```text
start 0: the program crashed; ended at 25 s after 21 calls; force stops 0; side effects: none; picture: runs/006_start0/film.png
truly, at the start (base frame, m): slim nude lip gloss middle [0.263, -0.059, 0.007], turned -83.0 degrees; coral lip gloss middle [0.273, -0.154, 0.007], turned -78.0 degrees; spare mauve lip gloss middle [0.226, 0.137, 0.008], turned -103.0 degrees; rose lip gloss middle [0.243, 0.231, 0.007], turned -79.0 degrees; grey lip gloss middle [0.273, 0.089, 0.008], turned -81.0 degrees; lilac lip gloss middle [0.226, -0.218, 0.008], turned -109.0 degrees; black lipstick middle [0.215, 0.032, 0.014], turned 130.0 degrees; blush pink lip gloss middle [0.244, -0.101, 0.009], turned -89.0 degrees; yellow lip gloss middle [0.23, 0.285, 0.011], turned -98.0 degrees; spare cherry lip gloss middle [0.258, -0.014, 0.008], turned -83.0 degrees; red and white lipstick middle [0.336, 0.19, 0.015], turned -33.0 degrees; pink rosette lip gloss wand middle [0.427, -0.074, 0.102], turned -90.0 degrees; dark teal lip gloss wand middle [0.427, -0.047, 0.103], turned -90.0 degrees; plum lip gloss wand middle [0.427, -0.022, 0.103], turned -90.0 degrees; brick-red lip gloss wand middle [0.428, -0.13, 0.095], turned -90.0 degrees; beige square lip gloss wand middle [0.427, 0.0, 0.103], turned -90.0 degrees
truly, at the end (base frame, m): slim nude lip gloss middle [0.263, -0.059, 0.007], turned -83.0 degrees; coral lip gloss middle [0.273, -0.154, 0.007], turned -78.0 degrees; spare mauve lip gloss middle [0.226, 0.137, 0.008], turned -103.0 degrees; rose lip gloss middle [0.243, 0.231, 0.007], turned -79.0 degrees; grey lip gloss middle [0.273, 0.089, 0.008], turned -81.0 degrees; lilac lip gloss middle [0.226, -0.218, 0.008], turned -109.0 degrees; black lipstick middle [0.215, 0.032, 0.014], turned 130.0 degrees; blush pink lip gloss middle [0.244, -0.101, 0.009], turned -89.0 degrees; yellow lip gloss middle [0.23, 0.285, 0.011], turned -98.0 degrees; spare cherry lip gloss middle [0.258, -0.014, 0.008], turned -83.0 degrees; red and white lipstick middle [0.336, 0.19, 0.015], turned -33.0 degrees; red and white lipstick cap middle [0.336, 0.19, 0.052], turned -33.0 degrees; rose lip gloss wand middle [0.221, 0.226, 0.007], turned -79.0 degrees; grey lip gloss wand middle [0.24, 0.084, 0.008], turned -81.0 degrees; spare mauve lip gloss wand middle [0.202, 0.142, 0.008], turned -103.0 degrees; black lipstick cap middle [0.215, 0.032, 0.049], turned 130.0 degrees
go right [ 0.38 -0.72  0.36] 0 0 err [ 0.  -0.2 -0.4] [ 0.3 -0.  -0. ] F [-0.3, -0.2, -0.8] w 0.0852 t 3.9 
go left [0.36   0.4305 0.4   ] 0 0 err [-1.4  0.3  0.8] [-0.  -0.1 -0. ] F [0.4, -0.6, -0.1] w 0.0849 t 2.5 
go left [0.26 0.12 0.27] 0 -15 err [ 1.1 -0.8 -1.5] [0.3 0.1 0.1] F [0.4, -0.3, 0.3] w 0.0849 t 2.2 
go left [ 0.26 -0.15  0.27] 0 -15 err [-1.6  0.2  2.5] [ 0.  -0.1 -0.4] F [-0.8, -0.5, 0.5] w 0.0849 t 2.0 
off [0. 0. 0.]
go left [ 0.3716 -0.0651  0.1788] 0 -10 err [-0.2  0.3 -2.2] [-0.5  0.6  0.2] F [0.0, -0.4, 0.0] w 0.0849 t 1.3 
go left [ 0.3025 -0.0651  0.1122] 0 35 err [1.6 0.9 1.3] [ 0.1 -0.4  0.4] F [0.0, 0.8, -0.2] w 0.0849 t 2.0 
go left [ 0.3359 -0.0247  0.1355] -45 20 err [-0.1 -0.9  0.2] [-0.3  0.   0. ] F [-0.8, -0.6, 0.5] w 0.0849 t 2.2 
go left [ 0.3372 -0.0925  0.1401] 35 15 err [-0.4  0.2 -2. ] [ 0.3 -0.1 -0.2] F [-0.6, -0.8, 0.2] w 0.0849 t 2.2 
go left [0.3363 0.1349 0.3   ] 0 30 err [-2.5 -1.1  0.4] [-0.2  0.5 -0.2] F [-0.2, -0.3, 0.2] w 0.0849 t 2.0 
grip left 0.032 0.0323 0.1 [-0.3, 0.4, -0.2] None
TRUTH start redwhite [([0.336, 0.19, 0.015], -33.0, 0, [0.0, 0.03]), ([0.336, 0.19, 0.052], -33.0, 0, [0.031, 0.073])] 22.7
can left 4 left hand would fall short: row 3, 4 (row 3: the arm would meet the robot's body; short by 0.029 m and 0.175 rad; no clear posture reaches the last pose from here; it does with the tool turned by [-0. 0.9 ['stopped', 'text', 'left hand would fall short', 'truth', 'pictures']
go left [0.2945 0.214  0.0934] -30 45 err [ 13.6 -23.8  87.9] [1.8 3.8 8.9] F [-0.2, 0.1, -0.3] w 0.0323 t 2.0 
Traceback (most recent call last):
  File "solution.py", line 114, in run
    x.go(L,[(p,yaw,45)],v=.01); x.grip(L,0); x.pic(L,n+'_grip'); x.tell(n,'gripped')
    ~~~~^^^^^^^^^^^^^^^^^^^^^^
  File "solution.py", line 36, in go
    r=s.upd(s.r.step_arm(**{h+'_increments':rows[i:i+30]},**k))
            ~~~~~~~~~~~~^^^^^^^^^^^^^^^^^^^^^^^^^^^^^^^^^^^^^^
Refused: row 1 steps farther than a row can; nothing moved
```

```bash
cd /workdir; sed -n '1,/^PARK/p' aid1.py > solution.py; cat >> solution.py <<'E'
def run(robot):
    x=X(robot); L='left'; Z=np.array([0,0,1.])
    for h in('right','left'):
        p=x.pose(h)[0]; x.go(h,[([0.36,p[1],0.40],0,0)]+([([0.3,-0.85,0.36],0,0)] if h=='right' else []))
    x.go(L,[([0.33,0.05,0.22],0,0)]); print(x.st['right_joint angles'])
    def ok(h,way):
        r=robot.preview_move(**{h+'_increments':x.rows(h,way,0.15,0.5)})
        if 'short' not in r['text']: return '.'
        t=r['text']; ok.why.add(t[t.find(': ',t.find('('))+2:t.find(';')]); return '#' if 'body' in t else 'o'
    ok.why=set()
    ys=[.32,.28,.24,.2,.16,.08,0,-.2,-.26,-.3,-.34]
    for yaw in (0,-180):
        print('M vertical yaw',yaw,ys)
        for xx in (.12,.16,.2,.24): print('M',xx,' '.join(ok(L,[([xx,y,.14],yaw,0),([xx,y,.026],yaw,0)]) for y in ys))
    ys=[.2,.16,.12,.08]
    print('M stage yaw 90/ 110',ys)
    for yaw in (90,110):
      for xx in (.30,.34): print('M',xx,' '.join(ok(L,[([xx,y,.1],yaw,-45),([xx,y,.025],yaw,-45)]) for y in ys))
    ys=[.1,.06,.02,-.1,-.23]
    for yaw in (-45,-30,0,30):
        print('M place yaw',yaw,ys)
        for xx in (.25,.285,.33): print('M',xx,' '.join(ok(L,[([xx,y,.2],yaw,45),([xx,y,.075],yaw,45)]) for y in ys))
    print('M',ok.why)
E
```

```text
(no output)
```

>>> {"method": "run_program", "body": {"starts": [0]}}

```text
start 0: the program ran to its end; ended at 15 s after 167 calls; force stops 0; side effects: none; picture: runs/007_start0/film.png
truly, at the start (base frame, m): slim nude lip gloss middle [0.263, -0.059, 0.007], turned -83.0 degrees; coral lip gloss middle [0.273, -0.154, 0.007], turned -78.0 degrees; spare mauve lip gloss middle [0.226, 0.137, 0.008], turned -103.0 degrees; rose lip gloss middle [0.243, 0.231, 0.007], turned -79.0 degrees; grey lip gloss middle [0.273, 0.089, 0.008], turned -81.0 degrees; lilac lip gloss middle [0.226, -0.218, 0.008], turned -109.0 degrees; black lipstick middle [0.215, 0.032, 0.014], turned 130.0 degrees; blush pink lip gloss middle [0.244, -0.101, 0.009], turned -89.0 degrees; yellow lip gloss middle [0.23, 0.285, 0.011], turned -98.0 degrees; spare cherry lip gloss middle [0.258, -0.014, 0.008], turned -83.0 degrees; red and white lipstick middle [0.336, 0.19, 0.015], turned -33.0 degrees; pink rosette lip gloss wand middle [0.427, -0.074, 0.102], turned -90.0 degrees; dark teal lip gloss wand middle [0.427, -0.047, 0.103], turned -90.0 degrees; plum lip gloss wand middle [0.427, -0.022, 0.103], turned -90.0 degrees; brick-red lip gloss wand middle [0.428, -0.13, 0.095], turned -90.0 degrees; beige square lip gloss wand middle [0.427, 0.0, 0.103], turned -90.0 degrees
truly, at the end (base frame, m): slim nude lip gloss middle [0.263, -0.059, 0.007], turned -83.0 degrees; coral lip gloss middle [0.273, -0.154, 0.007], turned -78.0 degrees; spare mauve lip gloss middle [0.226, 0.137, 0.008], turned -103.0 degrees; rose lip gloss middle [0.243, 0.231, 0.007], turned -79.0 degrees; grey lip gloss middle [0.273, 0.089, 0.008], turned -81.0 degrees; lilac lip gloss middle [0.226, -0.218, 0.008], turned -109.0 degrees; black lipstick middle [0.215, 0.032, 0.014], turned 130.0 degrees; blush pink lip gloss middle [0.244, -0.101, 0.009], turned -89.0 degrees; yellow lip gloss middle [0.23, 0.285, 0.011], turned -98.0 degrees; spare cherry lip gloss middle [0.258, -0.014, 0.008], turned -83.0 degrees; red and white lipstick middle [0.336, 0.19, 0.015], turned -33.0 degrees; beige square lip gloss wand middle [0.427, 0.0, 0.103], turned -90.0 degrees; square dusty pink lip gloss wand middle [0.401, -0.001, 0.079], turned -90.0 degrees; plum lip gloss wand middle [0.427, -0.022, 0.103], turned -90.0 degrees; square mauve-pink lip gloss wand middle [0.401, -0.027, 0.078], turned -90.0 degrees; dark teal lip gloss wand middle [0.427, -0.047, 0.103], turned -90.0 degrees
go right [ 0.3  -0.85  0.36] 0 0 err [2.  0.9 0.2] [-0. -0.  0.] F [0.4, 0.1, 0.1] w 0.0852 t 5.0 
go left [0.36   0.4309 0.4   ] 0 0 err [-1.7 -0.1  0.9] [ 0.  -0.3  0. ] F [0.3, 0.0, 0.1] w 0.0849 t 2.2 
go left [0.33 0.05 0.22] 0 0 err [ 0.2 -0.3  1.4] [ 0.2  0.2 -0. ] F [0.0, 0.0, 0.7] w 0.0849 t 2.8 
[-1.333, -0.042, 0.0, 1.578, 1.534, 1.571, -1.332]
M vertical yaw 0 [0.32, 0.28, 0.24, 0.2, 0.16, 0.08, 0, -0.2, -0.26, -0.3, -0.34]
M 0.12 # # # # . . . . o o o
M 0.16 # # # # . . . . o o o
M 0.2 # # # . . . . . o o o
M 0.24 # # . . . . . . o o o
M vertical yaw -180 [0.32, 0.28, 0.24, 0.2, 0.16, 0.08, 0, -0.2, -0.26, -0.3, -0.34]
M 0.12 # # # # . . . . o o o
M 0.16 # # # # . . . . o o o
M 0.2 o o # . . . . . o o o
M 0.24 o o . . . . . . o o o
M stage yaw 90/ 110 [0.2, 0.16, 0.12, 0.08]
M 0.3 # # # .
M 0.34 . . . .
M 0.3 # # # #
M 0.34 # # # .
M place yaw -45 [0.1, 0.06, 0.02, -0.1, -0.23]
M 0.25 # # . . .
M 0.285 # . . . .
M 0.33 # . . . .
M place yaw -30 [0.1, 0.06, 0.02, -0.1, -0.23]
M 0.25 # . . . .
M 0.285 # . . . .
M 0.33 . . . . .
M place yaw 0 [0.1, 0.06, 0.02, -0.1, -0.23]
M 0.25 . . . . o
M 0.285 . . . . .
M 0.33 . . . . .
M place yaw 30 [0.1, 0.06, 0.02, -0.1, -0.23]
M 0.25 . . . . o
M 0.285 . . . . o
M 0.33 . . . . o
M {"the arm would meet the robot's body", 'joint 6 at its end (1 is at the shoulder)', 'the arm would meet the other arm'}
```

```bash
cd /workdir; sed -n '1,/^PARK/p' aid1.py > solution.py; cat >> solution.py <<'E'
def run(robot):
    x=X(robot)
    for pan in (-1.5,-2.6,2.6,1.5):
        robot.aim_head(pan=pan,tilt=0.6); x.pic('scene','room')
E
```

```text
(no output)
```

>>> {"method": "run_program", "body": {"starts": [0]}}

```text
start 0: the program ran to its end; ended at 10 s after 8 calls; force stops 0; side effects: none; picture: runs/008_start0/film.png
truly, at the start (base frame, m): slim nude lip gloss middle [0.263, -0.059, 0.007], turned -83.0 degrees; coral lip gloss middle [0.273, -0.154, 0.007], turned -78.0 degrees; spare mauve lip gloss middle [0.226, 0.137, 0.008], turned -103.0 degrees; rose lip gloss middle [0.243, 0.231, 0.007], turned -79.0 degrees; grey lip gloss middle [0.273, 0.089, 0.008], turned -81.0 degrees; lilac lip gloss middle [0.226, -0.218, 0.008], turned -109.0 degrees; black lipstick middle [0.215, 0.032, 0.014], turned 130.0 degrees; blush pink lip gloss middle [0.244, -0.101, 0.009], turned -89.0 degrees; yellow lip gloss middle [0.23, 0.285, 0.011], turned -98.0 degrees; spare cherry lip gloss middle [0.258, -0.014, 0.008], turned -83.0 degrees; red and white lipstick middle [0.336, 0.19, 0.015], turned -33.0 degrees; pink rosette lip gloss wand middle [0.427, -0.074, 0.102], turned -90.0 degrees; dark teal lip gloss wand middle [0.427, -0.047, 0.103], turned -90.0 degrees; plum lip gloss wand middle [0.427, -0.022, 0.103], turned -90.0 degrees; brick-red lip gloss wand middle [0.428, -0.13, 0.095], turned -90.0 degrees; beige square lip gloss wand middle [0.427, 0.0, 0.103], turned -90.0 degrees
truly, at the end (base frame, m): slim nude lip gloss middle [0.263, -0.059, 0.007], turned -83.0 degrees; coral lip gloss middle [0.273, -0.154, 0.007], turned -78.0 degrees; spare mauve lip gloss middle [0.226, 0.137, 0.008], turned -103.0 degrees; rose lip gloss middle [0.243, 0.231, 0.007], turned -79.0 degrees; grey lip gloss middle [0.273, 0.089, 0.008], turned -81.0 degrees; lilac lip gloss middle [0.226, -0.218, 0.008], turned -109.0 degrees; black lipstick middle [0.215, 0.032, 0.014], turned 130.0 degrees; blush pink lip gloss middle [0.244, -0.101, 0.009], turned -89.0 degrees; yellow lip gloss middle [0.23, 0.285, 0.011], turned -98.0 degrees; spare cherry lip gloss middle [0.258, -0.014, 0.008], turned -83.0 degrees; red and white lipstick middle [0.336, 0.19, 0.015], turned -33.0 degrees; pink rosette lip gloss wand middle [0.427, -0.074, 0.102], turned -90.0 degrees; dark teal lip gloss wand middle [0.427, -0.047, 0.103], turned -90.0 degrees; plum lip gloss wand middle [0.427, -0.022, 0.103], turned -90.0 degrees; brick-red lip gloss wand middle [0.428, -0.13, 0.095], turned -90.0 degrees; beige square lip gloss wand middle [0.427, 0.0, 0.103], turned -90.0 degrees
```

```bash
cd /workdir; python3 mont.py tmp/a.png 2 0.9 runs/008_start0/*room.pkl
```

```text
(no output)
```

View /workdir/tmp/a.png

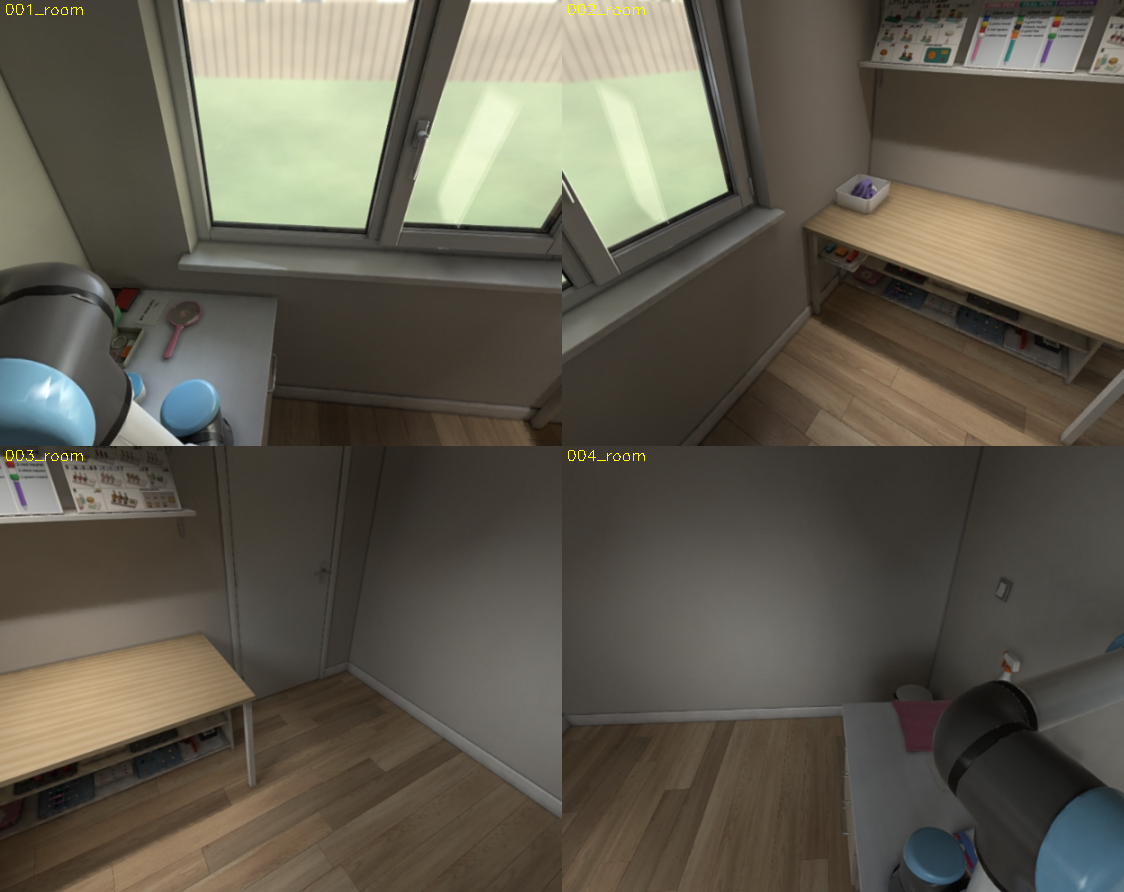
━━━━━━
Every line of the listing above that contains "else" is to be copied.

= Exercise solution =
        p=x.pose(h)[0]; x.go(h,[([0.36,p[1],0.40],0,0)]+([([0.3,-0.85,0.36],0,0)] if h=='right' else []))
        t=r['text']; ok.why.add(t[t.find(': ',t.find('('))+2:t.find(';')]); return '#' if 'body' in t else 'o'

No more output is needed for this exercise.